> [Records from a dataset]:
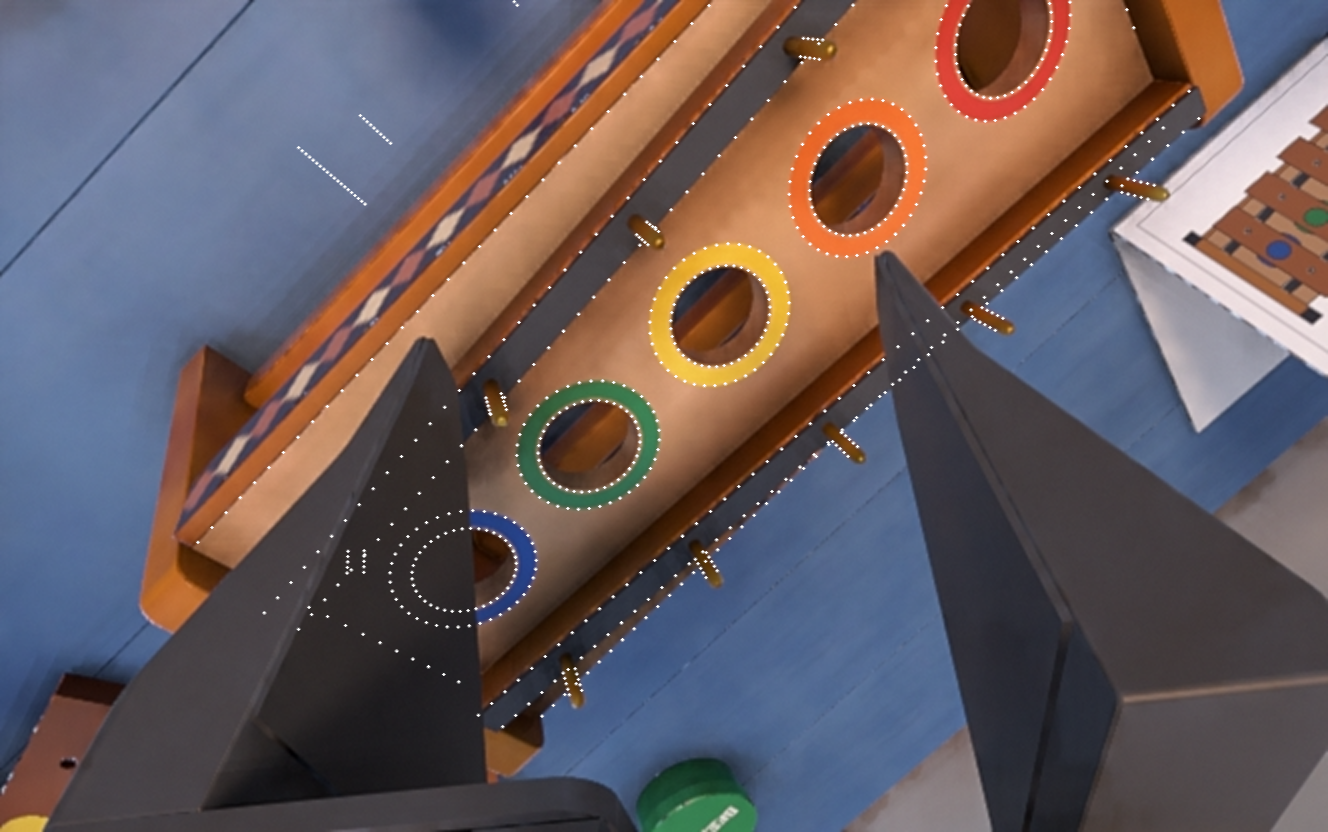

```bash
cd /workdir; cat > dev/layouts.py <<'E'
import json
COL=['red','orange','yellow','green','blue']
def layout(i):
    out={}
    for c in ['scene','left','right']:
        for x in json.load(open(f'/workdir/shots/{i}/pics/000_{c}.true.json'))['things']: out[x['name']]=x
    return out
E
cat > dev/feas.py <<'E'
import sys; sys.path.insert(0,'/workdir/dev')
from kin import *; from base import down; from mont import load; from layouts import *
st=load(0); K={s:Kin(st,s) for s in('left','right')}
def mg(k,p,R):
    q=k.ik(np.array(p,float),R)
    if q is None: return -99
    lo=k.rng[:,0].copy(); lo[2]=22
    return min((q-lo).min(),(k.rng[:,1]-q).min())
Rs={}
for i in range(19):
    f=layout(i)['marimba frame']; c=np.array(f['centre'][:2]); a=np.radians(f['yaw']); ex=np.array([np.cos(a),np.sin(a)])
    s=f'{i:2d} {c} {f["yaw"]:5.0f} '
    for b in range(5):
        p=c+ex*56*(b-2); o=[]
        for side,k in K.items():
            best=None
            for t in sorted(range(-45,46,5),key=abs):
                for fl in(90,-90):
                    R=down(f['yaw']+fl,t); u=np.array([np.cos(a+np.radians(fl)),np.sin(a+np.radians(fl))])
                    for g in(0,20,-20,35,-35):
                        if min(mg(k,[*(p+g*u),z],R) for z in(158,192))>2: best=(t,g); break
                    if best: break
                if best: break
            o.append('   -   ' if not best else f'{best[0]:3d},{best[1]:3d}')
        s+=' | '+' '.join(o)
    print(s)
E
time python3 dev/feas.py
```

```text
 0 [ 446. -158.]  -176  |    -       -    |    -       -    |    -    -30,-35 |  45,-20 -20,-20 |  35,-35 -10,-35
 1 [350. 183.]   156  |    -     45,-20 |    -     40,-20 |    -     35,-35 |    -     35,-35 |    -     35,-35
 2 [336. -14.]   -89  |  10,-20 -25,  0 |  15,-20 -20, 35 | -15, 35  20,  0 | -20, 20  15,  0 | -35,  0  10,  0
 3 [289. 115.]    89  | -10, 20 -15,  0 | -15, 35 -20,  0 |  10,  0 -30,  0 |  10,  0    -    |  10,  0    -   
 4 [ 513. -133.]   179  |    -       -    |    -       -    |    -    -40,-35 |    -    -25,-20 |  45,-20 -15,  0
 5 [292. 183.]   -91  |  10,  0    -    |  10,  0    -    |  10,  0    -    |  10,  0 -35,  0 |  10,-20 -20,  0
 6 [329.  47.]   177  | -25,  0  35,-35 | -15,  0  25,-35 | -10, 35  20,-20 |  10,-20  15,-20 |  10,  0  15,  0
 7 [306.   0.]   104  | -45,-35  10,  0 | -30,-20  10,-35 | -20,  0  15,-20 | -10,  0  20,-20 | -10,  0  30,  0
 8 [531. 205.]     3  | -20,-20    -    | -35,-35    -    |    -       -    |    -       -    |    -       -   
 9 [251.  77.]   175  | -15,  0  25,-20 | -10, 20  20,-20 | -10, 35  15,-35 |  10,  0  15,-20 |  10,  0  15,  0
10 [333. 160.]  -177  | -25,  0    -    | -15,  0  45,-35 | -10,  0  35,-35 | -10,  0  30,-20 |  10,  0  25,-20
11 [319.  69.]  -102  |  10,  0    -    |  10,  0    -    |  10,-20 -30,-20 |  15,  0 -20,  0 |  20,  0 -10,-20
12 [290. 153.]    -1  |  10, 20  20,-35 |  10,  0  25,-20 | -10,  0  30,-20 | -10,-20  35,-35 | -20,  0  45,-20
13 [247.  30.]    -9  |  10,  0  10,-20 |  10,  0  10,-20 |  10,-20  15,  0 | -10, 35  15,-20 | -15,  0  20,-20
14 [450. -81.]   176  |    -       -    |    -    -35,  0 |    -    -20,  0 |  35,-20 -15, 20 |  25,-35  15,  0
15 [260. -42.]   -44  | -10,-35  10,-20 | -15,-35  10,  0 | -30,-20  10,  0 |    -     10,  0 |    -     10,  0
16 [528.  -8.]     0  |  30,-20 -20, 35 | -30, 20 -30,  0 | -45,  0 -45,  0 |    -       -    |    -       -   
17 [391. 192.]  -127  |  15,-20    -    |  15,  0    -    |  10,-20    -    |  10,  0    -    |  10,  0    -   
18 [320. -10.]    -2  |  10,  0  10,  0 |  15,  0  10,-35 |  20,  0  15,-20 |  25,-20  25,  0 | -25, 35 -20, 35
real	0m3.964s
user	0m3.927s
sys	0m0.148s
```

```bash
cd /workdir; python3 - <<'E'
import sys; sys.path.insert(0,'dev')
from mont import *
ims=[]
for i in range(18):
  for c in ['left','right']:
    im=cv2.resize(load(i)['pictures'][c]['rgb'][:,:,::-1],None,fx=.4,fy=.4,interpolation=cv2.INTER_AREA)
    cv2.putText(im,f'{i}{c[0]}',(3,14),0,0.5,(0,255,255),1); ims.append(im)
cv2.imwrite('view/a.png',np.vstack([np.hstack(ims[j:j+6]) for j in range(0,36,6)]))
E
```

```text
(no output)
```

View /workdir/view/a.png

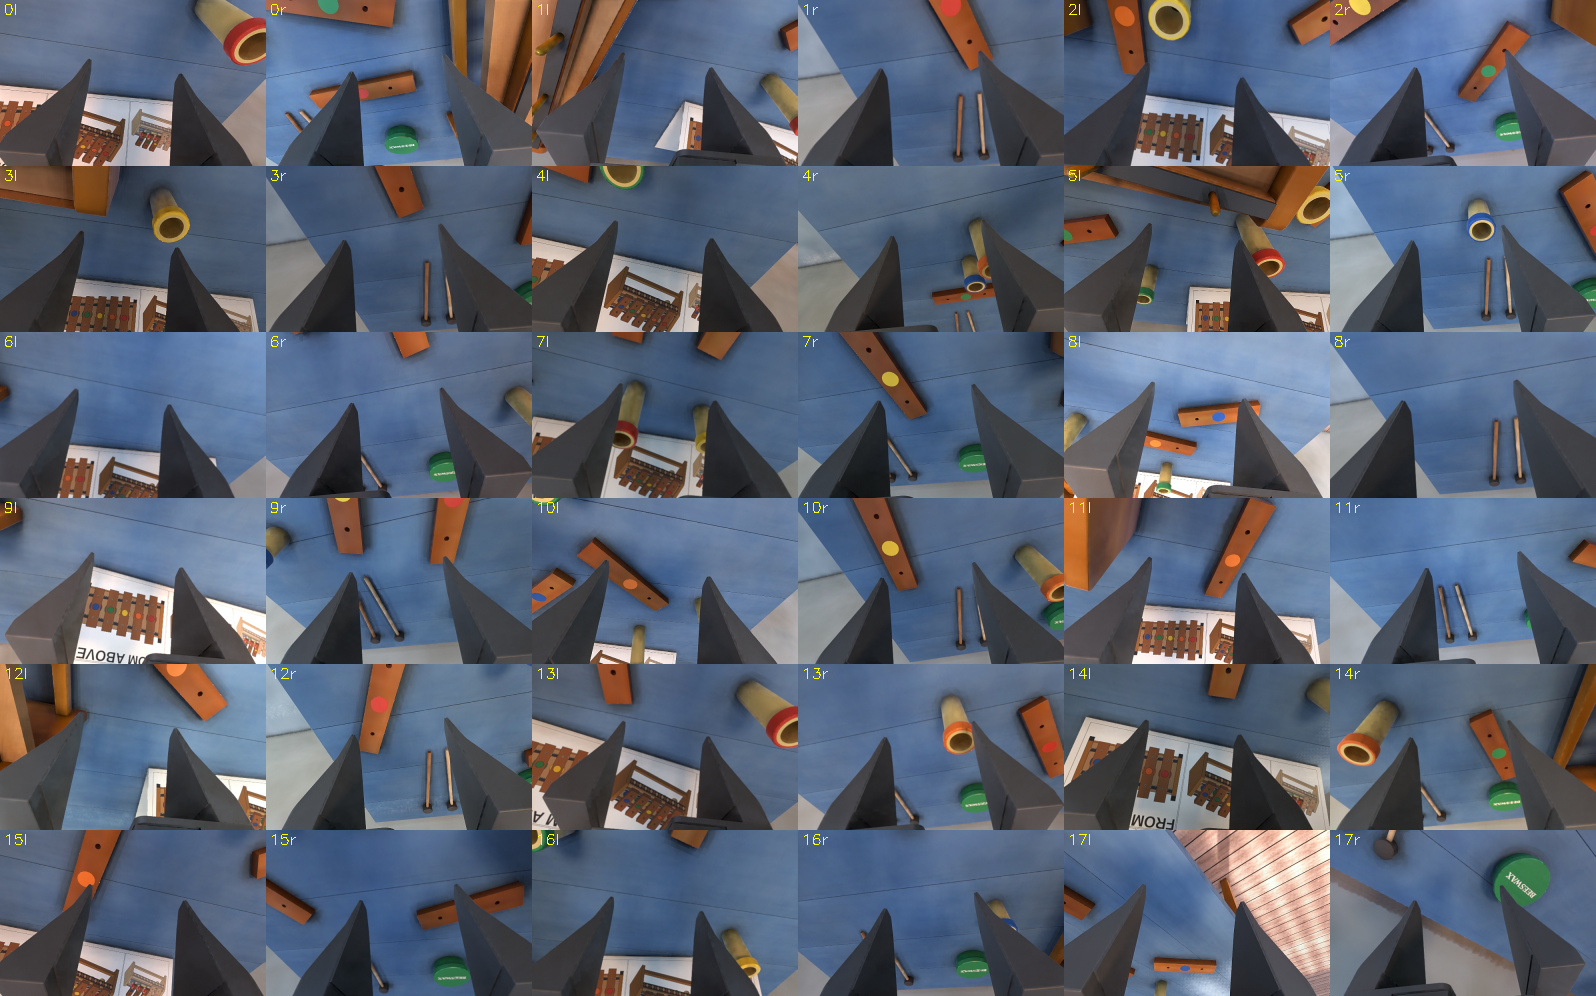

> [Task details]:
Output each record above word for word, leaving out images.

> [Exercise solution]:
```bash
cd /workdir; cat > dev/layouts.py <<'E'
import json
COL=['red','orange','yellow','green','blue']
def layout(i):
    out={}
    for c in ['scene','left','right']:
        for x in json.load(open(f'/workdir/shots/{i}/pics/000_{c}.true.json'))['things']: out[x['name']]=x
    return out
E
cat > dev/feas.py <<'E'
import sys; sys.path.insert(0,'/workdir/dev')
from kin import *; from base import down; from mont import load; from layouts import *
st=load(0); K={s:Kin(st,s) for s in('left','right')}
def mg(k,p,R):
    q=k.ik(np.array(p,float),R)
    if q is None: return -99
    lo=k.rng[:,0].copy(); lo[2]=22
    return min((q-lo).min(),(k.rng[:,1]-q).min())
Rs={}
for i in range(19):
    f=layout(i)['marimba frame']; c=np.array(f['centre'][:2]); a=np.radians(f['yaw']); ex=np.array([np.cos(a),np.sin(a)])
    s=f'{i:2d} {c} {f["yaw"]:5.0f} '
    for b in range(5):
        p=c+ex*56*(b-2); o=[]
        for side,k in K.items():
            best=None
            for t in sorted(range(-45,46,5),key=abs):
                for fl in(90,-90):
                    R=down(f['yaw']+fl,t); u=np.array([np.cos(a+np.radians(fl)),np.sin(a+np.radians(fl))])
                    for g in(0,20,-20,35,-35):
                        if min(mg(k,[*(p+g*u),z],R) for z in(158,192))>2: best=(t,g); break
                    if best: break
                if best: break
            o.append('   -   ' if not best else f'{best[0]:3d},{best[1]:3d}')
        s+=' | '+' '.join(o)
    print(s)
E
time python3 dev/feas.py
```

```text
 0 [ 446. -158.]  -176  |    -       -    |    -       -    |    -    -30,-35 |  45,-20 -20,-20 |  35,-35 -10,-35
 1 [350. 183.]   156  |    -     45,-20 |    -     40,-20 |    -     35,-35 |    -     35,-35 |    -     35,-35
 2 [336. -14.]   -89  |  10,-20 -25,  0 |  15,-20 -20, 35 | -15, 35  20,  0 | -20, 20  15,  0 | -35,  0  10,  0
 3 [289. 115.]    89  | -10, 20 -15,  0 | -15, 35 -20,  0 |  10,  0 -30,  0 |  10,  0    -    |  10,  0    -   
 4 [ 513. -133.]   179  |    -       -    |    -       -    |    -    -40,-35 |    -    -25,-20 |  45,-20 -15,  0
 5 [292. 183.]   -91  |  10,  0    -    |  10,  0    -    |  10,  0    -    |  10,  0 -35,  0 |  10,-20 -20,  0
 6 [329.  47.]   177  | -25,  0  35,-35 | -15,  0  25,-35 | -10, 35  20,-20 |  10,-20  15,-20 |  10,  0  15,  0
 7 [306.   0.]   104  | -45,-35  10,  0 | -30,-20  10,-35 | -20,  0  15,-20 | -10,  0  20,-20 | -10,  0  30,  0
 8 [531. 205.]     3  | -20,-20    -    | -35,-35    -    |    -       -    |    -       -    |    -       -   
 9 [251.  77.]   175  | -15,  0  25,-20 | -10, 20  20,-20 | -10, 35  15,-35 |  10,  0  15,-20 |  10,  0  15,  0
10 [333. 160.]  -177  | -25,  0    -    | -15,  0  45,-35 | -10,  0  35,-35 | -10,  0  30,-20 |  10,  0  25,-20
11 [319.  69.]  -102  |  10,  0    -    |  10,  0    -    |  10,-20 -30,-20 |  15,  0 -20,  0 |  20,  0 -10,-20
12 [290. 153.]    -1  |  10, 20  20,-35 |  10,  0  25,-20 | -10,  0  30,-20 | -10,-20  35,-35 | -20,  0  45,-20
13 [247.  30.]    -9  |  10,  0  10,-20 |  10,  0  10,-20 |  10,-20  15,  0 | -10, 35  15,-20 | -15,  0  20,-20
14 [450. -81.]   176  |    -       -    |    -    -35,  0 |    -    -20,  0 |  35,-20 -15, 20 |  25,-35  15,  0
15 [260. -42.]   -44  | -10,-35  10,-20 | -15,-35  10,  0 | -30,-20  10,  0 |    -     10,  0 |    -     10,  0
16 [528.  -8.]     0  |  30,-20 -20, 35 | -30, 20 -30,  0 | -45,  0 -45,  0 |    -       -    |    -       -   
17 [391. 192.]  -127  |  15,-20    -    |  15,  0    -    |  10,-20    -    |  10,  0    -    |  10,  0    -   
18 [320. -10.]    -2  |  10,  0  10,  0 |  15,  0  10,-35 |  20,  0  15,-20 |  25,-20  25,  0 | -25, 35 -20, 35
real	0m3.964s
user	0m3.927s
sys	0m0.148s
```

```bash
cd /workdir; python3 - <<'E'
import sys; sys.path.insert(0,'dev')
from mont import *
ims=[]
for i in range(18):
  for c in ['left','right']:
    im=cv2.resize(load(i)['pictures'][c]['rgb'][:,:,::-1],None,fx=.4,fy=.4,interpolation=cv2.INTER_AREA)
    cv2.putText(im,f'{i}{c[0]}',(3,14),0,0.5,(0,255,255),1); ims.append(im)
cv2.imwrite('view/a.png',np.vstack([np.hstack(ims[j:j+6]) for j in range(0,36,6)]))
E
```

```text
(no output)
```

View /workdir/view/a.png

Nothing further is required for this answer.